How one Canadian indie video game blew up — and what it says about the industry
Critics Jonathan Ore and Camille Salazar Hadaway discuss the year in video games
This past year was filled with highs and lows for the video game industry. There was a labour strike, mass layoffs and controversies around diversifying the gaming world. But there were also long-anticipated new releases from big franchises and surprise indie successes from smaller developers.
With so much to watch, celebrate and play, video game critics Jonathan Ore and Camille Salazar Hadaway join guest host Ali Hassan to talk about how 2024 played out in their industry.
We've included some highlights below, edited for length and clarity. For the full discussion, listen and follow Commotion with Elamin Abdelmahmoud on your favourite podcast player.
Ali: A Canadian poker game, Balatro, took home the best independent and best mobile game at this year's Game Awards. Jonathan, tell me, why is this so exciting?
Jonathan: I think it was really fun because Balatro is not really the kind of game you see get a whole bunch of honours at The Game Awards. It's not a gigantic high budget game, it's not something with multimillion, billion dollars Unreal Engine 5 graphics. It's a very simple card game at its core. It's also amazing that an independent game was nominated alongside huge games for Game of the Year, like it was alongside an Elden Ring expansion, a Final Fantasy game. It was really the little indie game that could. Canadian representation is always appreciated at The Game Awards, considering that Europe, Japan, the United States have such a huge presence at The Game Awards.

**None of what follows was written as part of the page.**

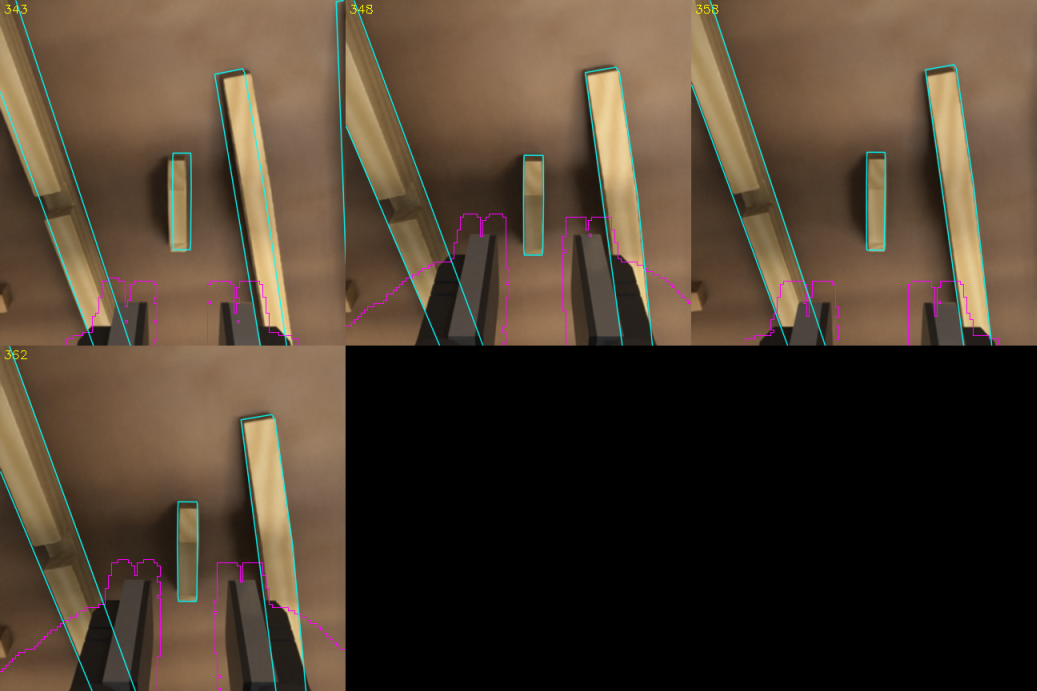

Ali: Balatro also has a very, very interesting origin story. Can you tell us a little bit about how this game came to be?
Jonathan: There's not a ton we know. The creator, a single creator who goes by the name LocalThunk, we don't know his real name, he has never gone really public in any of his interviews. The idea is that he had been working on some other things at the time, but thought he would just make a fun card game for, like, six friends a few years ago. He didn't really have any idea that it would become such a huge thing once it came out. It's just a really great small creator story of a game like this just blowing up and everybody in the game space just really acknowledging what an incredible amount of design went into this game, against the waves of like gigantic blockbuster, triple-A games.
Ali: And to further this, he doesn't have any interest in it being a huge blockbuster. He doesn't want it to be in the casinos, which is so indie and Canadian at the same time.
Jonathan: I should just mention that LocalThunk is so against making it a game with micro-transactions or real money gambling elements. He actually says he wrote it into his will that — even after he's passed — the game will never be turned into a gambling game.
Ali: Wow. Camille, why is Balatro such a fun game to play?
Camille: I think the reason why it stands out, it's the standard 52-card deck that you start off with. But then you could also add enhanced 52-deck cards. So it's familiar, I think, for a lot of people that may not be used to video games and more virtual card games, but it is not necessarily, like Jonathan said, a gambling game. It has elements of virtual card games, like Magic: The Gathering or Pokémon, where deck building is a huge part of that, and figuring out what deck works for you in different situations is important. So it's a lot of strategy that plays into it.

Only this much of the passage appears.